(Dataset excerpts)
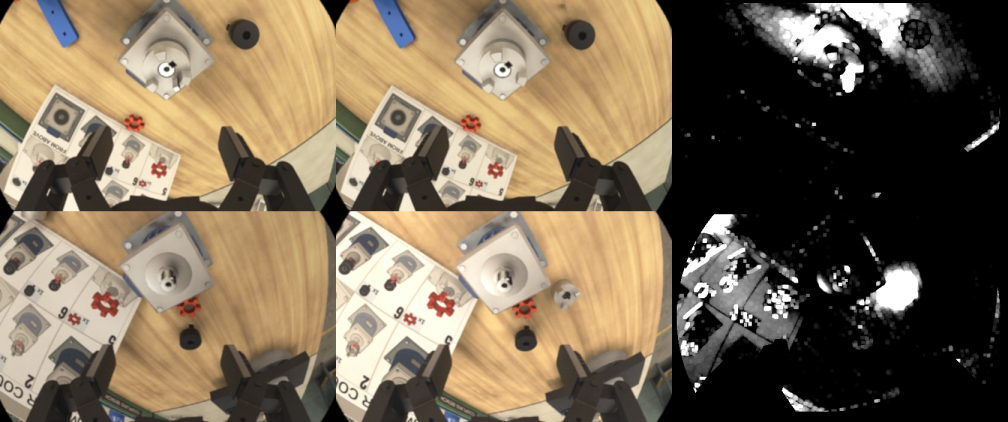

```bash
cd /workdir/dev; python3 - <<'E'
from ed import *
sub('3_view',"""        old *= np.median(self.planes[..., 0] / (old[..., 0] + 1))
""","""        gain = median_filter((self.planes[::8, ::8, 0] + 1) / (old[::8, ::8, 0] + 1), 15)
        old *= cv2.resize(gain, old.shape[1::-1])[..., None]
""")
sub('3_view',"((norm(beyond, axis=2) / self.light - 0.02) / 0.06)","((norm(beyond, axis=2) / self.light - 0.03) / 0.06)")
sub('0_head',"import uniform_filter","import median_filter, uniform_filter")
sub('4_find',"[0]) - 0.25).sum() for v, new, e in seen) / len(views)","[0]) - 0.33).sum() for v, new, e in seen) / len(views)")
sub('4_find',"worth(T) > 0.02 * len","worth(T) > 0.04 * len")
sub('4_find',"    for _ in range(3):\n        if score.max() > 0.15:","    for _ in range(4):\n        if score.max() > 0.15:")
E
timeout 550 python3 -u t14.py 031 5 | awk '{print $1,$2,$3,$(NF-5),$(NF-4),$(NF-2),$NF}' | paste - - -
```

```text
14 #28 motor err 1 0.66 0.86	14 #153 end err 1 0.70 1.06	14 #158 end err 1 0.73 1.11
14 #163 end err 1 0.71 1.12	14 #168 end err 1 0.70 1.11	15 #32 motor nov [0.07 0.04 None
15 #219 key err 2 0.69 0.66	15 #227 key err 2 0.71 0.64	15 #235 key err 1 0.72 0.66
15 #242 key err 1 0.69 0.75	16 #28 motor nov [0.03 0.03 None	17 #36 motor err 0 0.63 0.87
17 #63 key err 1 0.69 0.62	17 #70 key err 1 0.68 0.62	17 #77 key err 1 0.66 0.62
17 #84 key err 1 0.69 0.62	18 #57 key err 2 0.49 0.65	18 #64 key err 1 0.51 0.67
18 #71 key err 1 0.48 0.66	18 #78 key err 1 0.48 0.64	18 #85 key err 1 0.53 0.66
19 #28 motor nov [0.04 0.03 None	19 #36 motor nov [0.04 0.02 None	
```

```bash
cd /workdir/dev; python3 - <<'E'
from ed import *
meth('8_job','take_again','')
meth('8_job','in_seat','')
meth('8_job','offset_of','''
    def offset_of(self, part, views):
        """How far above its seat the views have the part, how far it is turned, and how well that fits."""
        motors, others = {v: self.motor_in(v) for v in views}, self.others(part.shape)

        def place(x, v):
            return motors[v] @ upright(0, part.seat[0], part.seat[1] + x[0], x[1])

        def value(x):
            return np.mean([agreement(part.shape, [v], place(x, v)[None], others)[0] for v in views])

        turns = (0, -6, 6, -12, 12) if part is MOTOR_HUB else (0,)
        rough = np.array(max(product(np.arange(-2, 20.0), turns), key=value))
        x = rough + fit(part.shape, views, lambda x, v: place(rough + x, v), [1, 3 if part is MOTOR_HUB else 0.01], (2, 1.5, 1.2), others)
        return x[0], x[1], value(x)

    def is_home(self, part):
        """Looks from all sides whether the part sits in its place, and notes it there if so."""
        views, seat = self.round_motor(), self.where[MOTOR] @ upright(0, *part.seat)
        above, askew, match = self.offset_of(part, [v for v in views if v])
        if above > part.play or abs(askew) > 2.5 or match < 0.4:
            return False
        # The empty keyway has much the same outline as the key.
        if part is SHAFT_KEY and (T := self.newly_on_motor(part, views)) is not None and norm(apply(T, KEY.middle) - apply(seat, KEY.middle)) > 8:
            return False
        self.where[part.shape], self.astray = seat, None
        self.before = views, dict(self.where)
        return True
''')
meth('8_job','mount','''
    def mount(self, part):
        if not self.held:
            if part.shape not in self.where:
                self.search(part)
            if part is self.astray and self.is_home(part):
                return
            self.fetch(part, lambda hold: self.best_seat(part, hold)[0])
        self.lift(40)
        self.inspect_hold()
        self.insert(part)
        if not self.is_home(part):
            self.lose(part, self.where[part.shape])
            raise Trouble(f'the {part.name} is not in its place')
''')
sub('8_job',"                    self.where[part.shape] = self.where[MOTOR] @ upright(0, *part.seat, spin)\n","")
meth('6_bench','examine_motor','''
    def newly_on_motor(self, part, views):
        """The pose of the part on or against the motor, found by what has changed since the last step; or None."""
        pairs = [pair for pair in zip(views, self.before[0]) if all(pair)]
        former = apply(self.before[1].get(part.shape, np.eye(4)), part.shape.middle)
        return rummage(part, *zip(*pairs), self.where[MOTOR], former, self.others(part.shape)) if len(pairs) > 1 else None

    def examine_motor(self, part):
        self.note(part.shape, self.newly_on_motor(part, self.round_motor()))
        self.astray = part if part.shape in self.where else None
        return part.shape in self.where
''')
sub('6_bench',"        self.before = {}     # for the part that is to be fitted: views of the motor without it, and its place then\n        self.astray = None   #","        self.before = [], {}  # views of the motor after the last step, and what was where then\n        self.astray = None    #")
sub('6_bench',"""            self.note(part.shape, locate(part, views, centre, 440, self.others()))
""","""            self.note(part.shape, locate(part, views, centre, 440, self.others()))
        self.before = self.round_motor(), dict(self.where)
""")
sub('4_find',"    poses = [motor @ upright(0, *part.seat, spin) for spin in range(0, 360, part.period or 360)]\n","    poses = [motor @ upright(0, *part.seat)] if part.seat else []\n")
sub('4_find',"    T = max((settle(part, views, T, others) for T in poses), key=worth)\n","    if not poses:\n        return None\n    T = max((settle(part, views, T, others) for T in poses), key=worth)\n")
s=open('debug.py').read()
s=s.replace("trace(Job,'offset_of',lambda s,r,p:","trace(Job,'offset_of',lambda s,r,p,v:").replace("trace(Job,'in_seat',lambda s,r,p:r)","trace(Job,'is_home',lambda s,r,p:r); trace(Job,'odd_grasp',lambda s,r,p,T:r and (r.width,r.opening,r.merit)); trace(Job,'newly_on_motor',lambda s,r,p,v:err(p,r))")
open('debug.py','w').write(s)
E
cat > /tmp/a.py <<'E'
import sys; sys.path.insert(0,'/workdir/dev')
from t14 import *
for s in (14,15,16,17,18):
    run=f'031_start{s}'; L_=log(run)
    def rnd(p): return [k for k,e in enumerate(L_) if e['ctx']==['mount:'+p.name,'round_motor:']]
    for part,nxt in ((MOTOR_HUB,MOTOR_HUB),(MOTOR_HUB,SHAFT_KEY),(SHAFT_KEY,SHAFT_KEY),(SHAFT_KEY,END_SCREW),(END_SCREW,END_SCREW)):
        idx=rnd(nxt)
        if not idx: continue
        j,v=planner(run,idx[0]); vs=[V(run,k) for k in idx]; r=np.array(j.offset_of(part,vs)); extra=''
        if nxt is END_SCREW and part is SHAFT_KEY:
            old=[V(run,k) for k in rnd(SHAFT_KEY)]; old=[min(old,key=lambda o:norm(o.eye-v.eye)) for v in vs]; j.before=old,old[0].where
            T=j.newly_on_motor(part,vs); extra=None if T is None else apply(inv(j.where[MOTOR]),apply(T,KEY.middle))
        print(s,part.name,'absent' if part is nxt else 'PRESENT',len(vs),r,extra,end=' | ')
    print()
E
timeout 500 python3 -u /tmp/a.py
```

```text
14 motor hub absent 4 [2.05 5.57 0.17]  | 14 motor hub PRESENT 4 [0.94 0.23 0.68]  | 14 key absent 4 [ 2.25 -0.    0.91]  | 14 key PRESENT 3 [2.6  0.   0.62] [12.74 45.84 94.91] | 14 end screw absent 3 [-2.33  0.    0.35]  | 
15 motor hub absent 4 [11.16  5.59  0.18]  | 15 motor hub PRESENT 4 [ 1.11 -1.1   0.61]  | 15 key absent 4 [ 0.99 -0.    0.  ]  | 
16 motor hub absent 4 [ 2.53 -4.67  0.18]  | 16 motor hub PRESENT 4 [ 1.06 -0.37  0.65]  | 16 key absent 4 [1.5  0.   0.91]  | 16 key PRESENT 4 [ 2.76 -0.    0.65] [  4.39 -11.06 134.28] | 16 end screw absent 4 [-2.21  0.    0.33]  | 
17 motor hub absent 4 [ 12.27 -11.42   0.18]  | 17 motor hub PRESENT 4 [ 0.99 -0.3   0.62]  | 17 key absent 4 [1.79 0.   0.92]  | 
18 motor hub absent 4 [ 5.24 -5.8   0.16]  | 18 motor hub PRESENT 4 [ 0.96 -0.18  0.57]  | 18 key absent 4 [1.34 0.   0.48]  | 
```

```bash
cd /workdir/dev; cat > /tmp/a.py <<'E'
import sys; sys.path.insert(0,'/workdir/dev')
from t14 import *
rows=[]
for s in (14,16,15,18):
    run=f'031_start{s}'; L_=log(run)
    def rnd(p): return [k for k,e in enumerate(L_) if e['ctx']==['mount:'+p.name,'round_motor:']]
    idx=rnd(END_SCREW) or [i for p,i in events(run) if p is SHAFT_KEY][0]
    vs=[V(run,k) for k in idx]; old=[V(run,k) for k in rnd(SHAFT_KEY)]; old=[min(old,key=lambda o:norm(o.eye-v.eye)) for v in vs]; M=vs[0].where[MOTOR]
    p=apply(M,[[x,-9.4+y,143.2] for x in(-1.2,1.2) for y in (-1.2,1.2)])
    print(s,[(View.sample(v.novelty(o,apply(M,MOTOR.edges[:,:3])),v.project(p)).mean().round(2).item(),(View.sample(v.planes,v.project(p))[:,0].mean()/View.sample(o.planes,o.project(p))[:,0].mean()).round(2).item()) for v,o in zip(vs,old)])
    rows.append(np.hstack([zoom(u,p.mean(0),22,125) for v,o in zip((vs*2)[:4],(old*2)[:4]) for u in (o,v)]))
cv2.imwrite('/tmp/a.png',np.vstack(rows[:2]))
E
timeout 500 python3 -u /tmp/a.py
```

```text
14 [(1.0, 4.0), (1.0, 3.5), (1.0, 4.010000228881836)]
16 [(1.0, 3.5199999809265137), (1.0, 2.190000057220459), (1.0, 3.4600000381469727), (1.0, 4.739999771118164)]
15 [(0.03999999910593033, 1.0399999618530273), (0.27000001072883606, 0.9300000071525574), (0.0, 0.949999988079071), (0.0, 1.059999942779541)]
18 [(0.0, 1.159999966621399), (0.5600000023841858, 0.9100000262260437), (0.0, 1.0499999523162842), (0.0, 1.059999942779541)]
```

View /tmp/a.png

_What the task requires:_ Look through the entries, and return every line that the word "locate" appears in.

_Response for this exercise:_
sub('6_bench',"""            self.note(part.shape, locate(part, views, centre, 440, self.others()))
""","""            self.note(part.shape, locate(part, views, centre, 440, self.others()))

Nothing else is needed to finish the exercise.